Estranged

Director: Adam Levins
Writers: Simon Fantauzzo, William Borthwick
Stars: Amy Manson, Craig Conway, James Cosmo

There’s something of a history of British films about aristocratic families stuck in their country piles and descending into insanity while their opportunistic employees look on. The yardstick, of course, was Sir Henry at Rawlinson End, a bonkers comedy written by Vivian Stanshall about the titular eccentric peer and his phantom brother, while in more recent years the standout film of the type has probably been Simon Rumley’s The Living and the Dead, a rather darker affair. Adam Levins’ Estranged follows in this tradition, having many similarities in particular to Andrew Sinclair’s Blueblood, the 1974 film in which butler Oliver Reed takes over the possessions and position of his weak-willed master Derek Jacobi.

Estranged
Estranged

Following a motorcycling accident while travelling in South America, the badly injured January (Amy Manson) returns to her family home – an enormous estate in the middle of nowhere – with her boyfriend Callum (Simon Quarterman). As well as extensive damage to her legs, which requires a lengthy period of rehabilitation, January is also suffering from a convenient type of brain damage which causes memory loss; as a result she is unable to recognize her father (James Comso), siblings (James Lance, Nora-Jane Noone) and mother (Eileen Nicholas), let alone feel any kinship with them. They, in turn, are particularly hostile to Callum, who they blame for the accident and who annoys them further by probing into the circumstances in which January left to go travelling in the first place. It rapidly becomes clear that not everything is as it seems and that her family aren’t just eccentric, they’re dangerous…

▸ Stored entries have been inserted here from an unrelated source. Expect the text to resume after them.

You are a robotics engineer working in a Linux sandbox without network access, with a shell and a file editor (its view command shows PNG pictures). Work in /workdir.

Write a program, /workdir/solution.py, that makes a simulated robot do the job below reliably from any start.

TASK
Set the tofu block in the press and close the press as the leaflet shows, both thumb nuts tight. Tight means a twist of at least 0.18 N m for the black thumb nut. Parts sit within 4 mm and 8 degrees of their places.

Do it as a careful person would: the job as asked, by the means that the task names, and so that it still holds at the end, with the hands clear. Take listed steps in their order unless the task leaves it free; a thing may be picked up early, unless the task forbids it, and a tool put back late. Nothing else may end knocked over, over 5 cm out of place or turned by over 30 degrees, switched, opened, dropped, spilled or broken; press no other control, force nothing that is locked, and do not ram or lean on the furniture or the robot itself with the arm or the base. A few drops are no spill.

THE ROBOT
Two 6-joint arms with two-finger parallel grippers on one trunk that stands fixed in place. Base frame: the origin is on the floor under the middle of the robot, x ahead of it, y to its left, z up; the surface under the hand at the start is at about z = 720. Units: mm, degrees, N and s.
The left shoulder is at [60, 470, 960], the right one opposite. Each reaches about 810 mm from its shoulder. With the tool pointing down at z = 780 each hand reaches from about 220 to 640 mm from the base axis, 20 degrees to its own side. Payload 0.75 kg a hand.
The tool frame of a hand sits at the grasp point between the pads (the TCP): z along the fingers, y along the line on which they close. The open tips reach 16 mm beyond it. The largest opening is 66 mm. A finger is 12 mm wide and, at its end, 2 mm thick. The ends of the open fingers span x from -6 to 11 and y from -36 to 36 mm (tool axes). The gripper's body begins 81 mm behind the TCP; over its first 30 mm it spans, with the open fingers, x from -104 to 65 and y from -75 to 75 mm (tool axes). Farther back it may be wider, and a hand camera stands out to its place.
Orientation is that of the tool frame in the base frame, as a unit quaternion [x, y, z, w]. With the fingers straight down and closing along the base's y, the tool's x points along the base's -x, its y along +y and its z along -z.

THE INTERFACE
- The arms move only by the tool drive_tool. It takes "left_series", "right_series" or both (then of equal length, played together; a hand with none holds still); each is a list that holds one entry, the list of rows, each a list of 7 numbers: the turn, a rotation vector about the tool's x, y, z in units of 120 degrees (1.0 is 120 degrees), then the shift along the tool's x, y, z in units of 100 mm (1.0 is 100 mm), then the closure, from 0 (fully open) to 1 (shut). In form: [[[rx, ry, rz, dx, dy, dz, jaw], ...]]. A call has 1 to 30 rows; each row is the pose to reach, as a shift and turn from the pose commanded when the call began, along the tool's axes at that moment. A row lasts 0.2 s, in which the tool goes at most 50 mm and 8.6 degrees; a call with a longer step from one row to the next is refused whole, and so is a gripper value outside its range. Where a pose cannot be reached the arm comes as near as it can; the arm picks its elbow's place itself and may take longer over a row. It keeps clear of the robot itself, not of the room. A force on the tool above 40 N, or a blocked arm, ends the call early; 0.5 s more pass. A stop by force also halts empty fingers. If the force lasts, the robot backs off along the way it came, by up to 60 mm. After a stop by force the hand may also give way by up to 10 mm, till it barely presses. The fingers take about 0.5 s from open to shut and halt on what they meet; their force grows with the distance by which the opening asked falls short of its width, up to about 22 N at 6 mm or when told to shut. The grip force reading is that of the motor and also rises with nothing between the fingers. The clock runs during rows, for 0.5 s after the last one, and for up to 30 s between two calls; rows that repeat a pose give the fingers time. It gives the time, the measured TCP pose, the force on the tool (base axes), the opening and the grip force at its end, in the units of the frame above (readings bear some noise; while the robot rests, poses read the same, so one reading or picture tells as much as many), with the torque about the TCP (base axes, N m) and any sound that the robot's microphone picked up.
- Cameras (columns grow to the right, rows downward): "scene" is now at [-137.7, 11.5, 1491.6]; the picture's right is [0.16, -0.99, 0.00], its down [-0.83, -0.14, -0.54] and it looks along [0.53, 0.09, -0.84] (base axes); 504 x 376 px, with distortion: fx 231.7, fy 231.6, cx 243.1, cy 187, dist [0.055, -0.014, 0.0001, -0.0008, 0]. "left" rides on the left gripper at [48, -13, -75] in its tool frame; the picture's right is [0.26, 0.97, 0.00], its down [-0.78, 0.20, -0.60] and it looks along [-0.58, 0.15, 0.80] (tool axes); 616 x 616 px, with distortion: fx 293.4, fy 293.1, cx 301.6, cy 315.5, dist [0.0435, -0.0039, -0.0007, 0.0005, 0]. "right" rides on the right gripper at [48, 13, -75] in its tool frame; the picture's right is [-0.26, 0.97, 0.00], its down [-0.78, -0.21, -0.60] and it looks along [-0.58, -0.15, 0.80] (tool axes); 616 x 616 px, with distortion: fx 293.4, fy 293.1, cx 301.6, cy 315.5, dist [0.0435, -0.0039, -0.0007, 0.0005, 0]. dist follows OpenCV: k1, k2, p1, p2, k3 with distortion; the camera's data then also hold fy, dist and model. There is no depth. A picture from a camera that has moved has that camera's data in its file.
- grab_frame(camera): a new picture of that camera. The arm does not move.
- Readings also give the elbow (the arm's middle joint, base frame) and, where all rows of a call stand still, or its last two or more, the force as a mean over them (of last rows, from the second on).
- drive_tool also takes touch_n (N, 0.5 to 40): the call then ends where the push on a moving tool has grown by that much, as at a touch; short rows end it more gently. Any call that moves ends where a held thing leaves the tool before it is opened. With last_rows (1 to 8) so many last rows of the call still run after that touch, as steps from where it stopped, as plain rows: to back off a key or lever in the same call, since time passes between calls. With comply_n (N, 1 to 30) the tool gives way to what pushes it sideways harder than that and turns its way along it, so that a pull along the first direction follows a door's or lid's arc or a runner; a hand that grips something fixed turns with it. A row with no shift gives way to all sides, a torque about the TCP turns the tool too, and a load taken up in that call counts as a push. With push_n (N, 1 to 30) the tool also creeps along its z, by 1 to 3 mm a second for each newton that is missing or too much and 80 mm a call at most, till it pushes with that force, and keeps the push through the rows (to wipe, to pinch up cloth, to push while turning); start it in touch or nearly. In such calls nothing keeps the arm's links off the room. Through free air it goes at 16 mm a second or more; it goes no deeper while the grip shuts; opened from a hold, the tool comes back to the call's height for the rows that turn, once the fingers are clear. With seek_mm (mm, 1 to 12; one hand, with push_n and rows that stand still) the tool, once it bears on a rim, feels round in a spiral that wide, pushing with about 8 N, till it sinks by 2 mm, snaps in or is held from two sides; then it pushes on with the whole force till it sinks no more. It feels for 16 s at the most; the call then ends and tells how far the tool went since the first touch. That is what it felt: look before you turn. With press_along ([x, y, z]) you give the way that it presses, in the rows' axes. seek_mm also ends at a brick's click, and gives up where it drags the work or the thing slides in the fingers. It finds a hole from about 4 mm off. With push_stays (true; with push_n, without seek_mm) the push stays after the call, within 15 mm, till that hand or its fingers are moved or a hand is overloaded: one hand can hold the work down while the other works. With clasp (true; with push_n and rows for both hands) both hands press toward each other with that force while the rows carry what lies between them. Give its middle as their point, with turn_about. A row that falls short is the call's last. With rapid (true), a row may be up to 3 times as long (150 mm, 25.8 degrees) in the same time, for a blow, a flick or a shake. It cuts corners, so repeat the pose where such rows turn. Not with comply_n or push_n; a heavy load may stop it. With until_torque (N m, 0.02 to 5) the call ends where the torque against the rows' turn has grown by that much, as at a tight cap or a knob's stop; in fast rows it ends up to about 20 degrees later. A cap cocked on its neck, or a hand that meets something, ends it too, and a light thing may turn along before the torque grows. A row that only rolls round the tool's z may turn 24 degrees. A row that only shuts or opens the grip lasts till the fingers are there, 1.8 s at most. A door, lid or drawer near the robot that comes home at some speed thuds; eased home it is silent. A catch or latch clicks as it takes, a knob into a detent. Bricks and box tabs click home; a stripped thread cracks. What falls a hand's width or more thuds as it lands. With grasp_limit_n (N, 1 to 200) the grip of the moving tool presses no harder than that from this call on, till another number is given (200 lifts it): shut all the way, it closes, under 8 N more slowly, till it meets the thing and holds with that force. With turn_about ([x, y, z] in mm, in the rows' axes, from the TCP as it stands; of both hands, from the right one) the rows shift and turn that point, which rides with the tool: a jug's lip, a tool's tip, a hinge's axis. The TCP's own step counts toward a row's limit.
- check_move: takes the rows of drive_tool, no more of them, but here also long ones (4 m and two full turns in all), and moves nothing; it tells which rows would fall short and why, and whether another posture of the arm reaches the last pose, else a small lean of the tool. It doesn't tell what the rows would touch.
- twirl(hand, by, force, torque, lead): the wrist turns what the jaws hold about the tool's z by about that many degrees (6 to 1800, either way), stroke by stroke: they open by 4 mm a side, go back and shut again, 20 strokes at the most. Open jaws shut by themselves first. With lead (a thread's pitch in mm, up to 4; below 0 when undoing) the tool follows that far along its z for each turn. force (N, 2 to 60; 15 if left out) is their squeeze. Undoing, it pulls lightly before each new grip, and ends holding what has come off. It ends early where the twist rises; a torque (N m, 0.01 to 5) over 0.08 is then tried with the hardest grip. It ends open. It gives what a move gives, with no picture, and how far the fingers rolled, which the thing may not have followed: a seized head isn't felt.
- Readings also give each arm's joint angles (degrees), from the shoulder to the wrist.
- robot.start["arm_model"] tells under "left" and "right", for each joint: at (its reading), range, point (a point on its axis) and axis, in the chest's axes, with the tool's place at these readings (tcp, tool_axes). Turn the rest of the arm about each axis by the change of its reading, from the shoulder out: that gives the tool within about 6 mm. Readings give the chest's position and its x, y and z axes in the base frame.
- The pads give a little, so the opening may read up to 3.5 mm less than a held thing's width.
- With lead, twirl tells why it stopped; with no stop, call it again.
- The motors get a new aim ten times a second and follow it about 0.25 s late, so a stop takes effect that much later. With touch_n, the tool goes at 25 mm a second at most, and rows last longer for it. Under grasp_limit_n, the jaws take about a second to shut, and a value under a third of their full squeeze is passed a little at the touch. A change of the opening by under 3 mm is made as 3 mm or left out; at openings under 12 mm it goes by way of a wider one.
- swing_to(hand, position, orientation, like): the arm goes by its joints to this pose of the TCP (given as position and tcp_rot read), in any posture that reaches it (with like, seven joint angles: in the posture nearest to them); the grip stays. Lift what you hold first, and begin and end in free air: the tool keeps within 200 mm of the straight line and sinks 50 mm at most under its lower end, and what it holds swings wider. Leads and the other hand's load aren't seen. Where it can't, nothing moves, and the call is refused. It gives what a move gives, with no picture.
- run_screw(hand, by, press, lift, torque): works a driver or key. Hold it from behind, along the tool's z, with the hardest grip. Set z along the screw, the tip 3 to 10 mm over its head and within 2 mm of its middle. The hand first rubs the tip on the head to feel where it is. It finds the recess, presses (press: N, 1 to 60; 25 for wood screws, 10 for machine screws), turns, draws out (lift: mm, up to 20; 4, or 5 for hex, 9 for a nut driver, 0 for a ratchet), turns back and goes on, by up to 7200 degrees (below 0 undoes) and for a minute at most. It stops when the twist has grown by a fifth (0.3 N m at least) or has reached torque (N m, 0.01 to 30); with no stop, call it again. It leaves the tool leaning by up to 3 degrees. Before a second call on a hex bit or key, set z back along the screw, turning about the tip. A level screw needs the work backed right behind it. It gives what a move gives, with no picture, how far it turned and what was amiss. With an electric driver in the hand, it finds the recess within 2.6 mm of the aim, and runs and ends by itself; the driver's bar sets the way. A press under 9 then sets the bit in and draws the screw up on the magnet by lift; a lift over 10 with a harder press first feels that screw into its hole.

Although heavily reliant on the unlikely and the illogical, Estranged is a rather enjoyable little film, superior to most low budget British horror movies thanks to the winning performances and compact approach. Manson makes for a likable lead whose life goes rapidly down the pan as the running time progresses, Cosmo is his usual lurking presence, while Lance and Noone contribute arch, stylised performances. The characters are peculiar rather than believable and the twist is hardly surprising – or the bits of the twist that make any kind of sense, that is. None of this matters too much because the pace is maintained, the mood well-judged and the story is idiosyncratic enough to maintain the attention, even as the events depicted become increasingly grotesque and graphic. Not at all bad.